What percentage of married couples have separate bank accounts? ›

Recap. Marriages come in all shapes and sizes, and couples do various things either combining or not combining money. We know that the percentage of married couples with separate bank accounts is 39% at least for those having completely separate accounts.

Should couples have joint or separate bank accounts? ›

Couples with a strong, unified vision for their financial future might lean toward joint accounts to foster collaboration and shared responsibility. Conversely, those who value independence or have significantly different financial goals may prefer separate accounts to maintain autonomy.

Can my wife have a separate bank account? ›

If you are living together and you and your partner have separate bank accounts, neither of you can have access to money held in the other partner's account.
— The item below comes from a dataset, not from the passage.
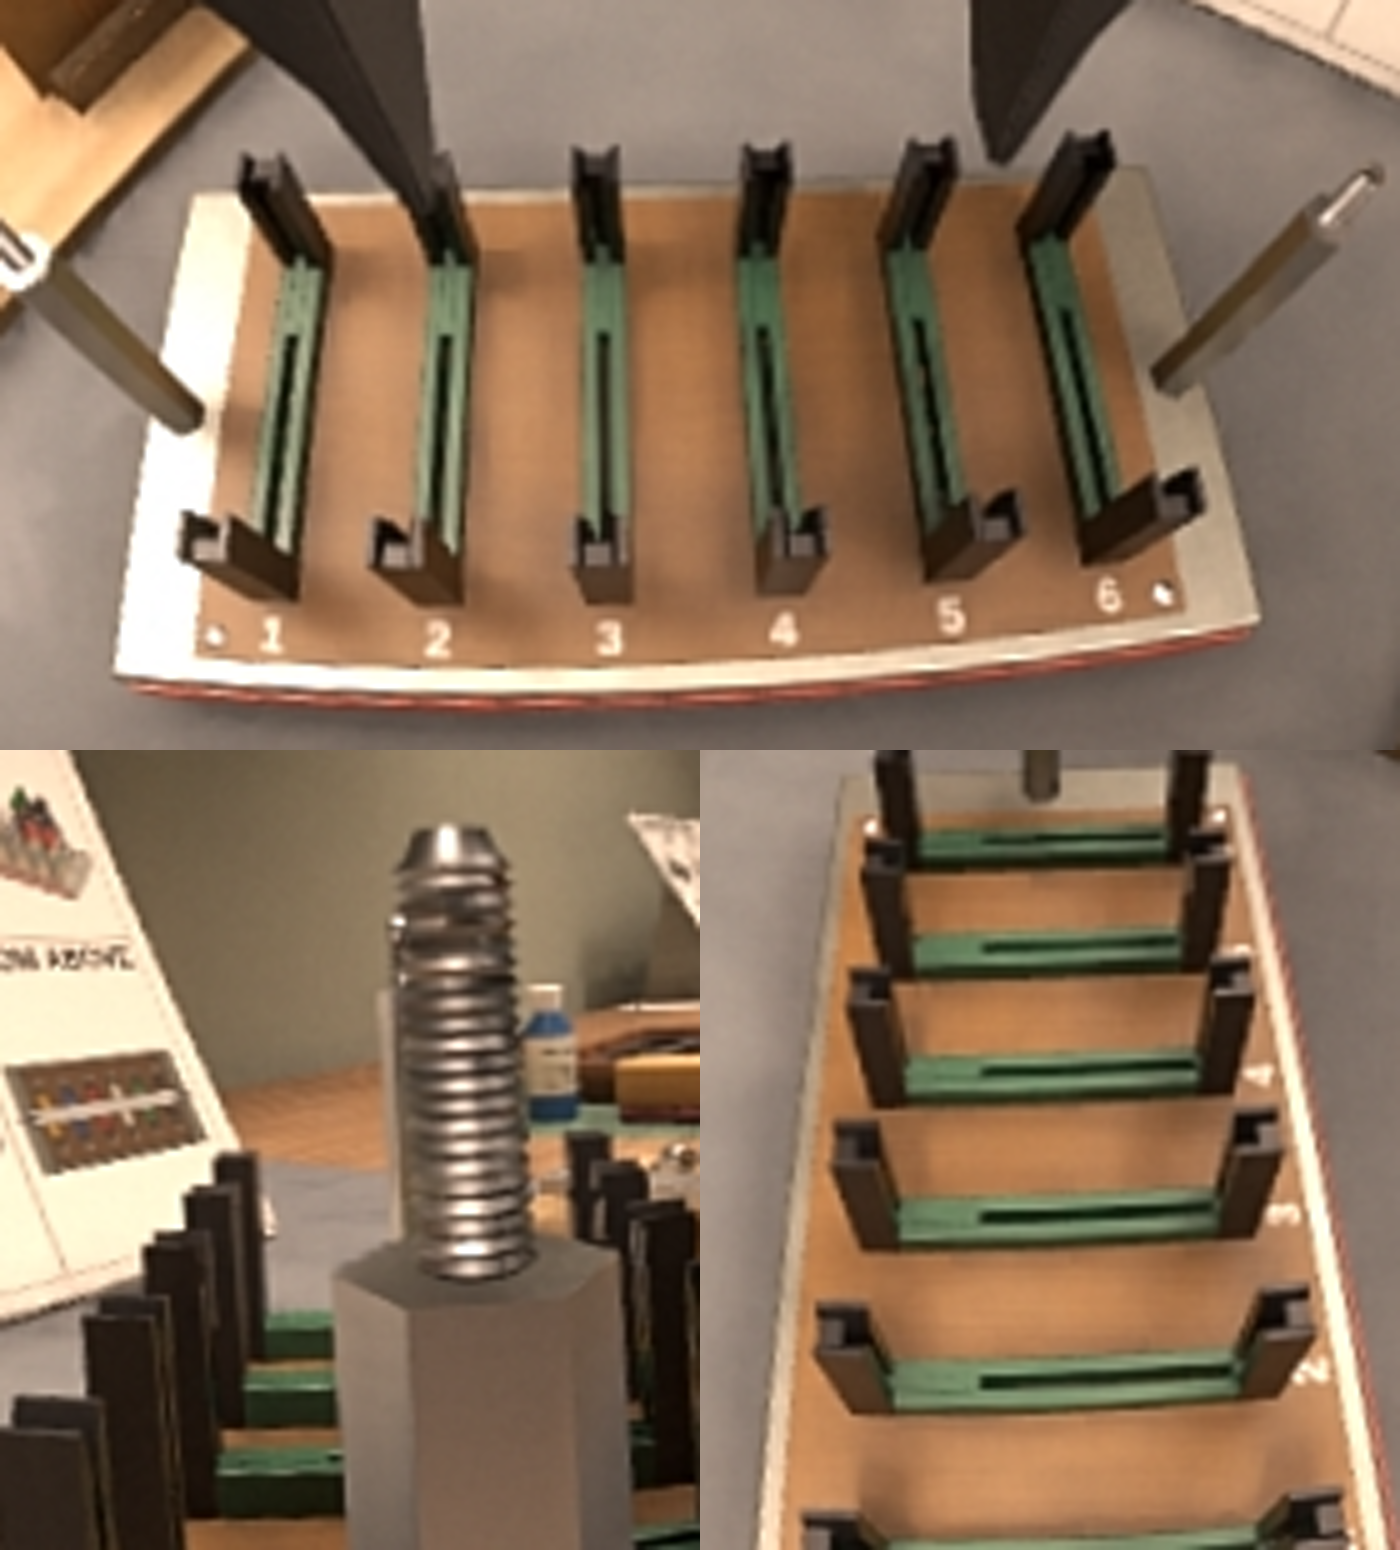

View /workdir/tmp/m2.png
If one partner dies, any balance in the account will be the property of your partner's estate and cannot be used until the estate is settled.

How to combine bank accounts when married? ›

If you and your spouse already have accounts at the same bank, the process is simple. Both parties should be present, with valid IDs, then you can close one spouse's account completely, transfer their money to the other spouse's account, and add their name.